One of the tools Holliman uses to prepare children to see their parent in the hospital is a personalized photo tour created on her iPad. She photographs each piece of equipment in the room individually, and then an overall photo of the entire room.
“Going through those one at a time, explaining how each piece of equipment is helping their parent really makes the experience less scary. Then the child is more prepared to see the whole scene, and it isn’t as overwhelming the first time they walk in.”
Holliman said safety is always the first concern. She often shows young children the medical equipment before entering their parent’s room, so it is less enticing when they meet.
“We want to make sure it is safe for the parent to have visitors and make sure it is emotionally safe for the child.”
She also has many resources for art projects and other mementos, to build a legacy that children will remember. A favorite activity is imprinting thumbprints in modeling clay.
“I have families make a coin with the patient’s thumbprint and one with the child’s thumbprint and then have them exchange. I talk about how when you’re at school, you can have a little piece of your dad in your pocket and your dad can keep your thumbprint while he’s in the hospital.
“A thumbprint is special and nobody else in the world has a thumbprint like your dad. We do that for separation during a lengthy admission and also at the end of life. The family will often put the child’s thumbprint into the casket with the parent. It helps maintain that connection,” Holliman said.
Kim O’Leary had worked as a Child Life Specialist and Children’s Bereavement Coordinator in community bereavement groups for children of adult patients, and knows the importance of those services.
“Child Life is such a great resource for people who don’t have my background, providing support along the way so the child has a relationship with that person and knows they are in a safe place,” she said.

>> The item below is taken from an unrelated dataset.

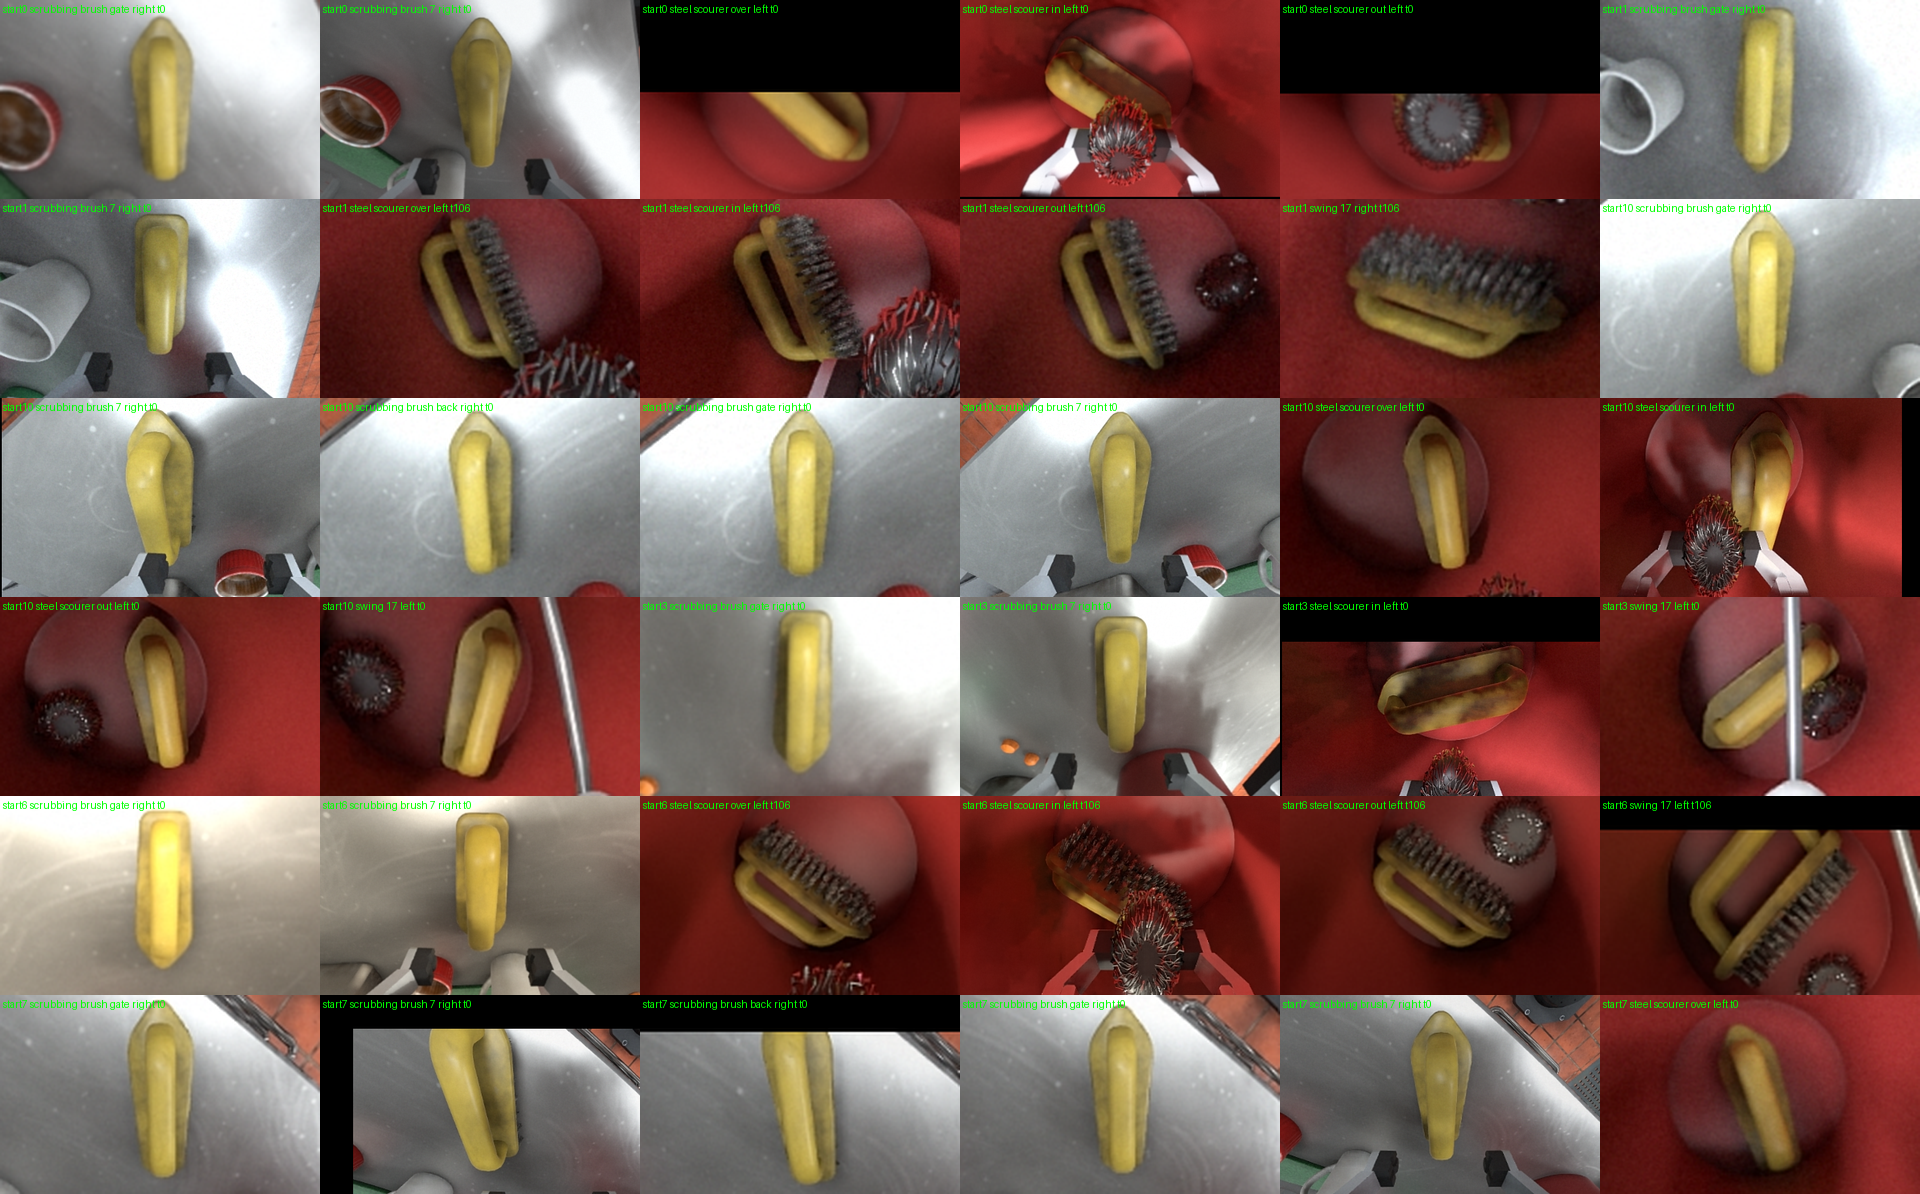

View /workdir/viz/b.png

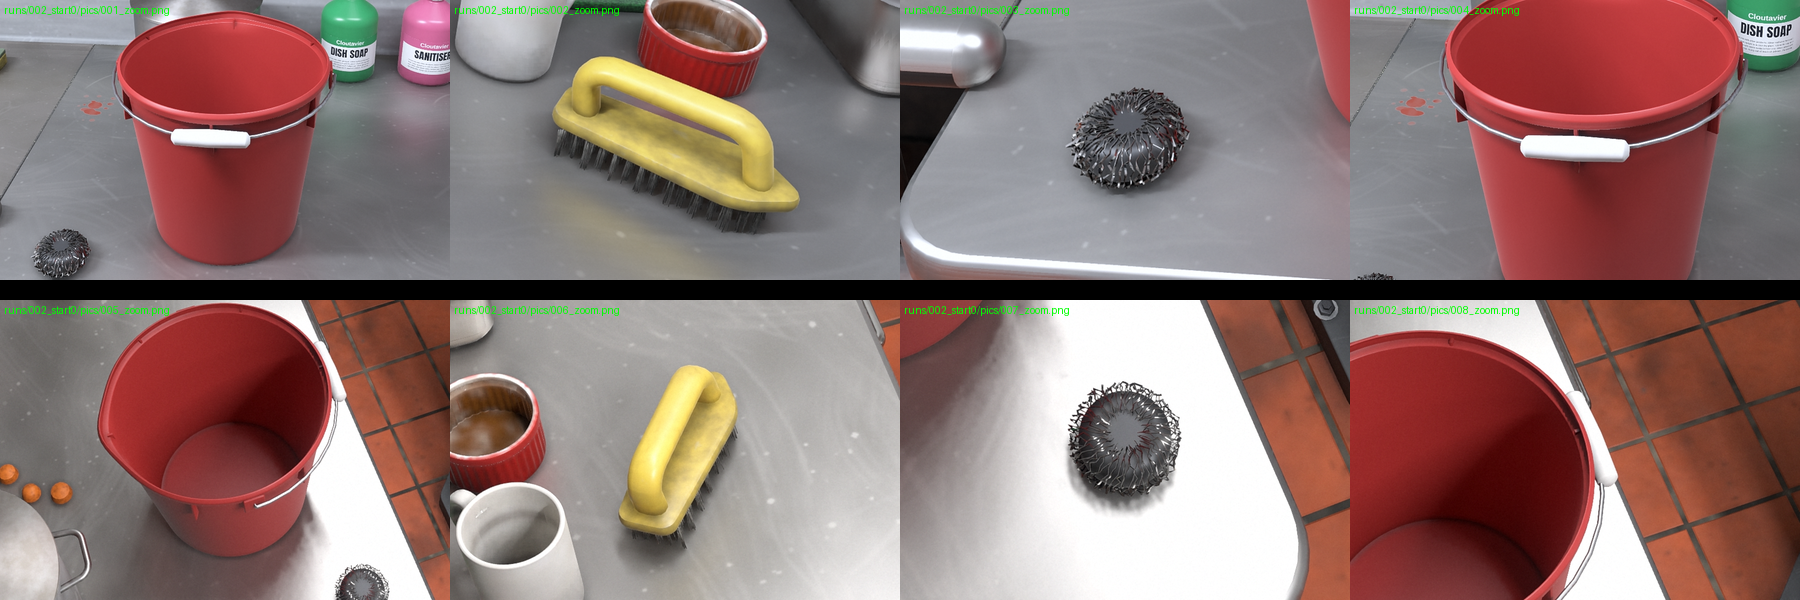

“Jaime was the first person Andrew saw in the hospital, and she greeted him with a huge smile. I just wanted him to start his visit having fun and not being scared, and she made that happen. She provided many valuable resources to help him cope, have fun, and be prepared with diagnosis and separation so I could step back and stop being a Child Life Specialist and be a parent.”
Even though her Child Life training made O’Leary more prepared than most to face tough conversations with children, she asked for Holliman’s support to explain her cancer diagnosis to her son.
“I asked Jaime to be with me in case I needed help to explain it or got emotional, but she respected me as a parent. Afterward she said she couldn’t have done it any better and having that validation meant the world to me,” O’Leary said.
Holliman agreed that her most important job was encouraging parents that they are doing a great job.
“I think it’s important to work from a strength-based model. These parents are already in a compromised situation because somebody is really sick, they haven’t slept and they’re panicked. I try to build their confidence in their own abilities. I tell them I’m not the expert on your child. You are the expert on your child.
“I just happen to do this job every day where I’m working with families in similar situations to yours. I have a lot of tools and information, and maybe there are things you will want to try.”
Before Kim O’Leary started many months of chemotherapy visits that left her incredibly ill, she had a wonderful birthday party with her son. They exchanged gifts and thumbprints, and took beautiful photos to remember the occasion.
Today, scans show that O’Leary is cancer free, but she is being monitored closely. She says if the cancer returned, her first call would be to Child Life.
“I had been the primary caregiver, and it was wonderful to know there was a support system who could be there to help. I had to take care of myself and couldn’t always focus on my son. I knew Jaime was there and they had a relationship and that brought so much peace,”O’Leary said.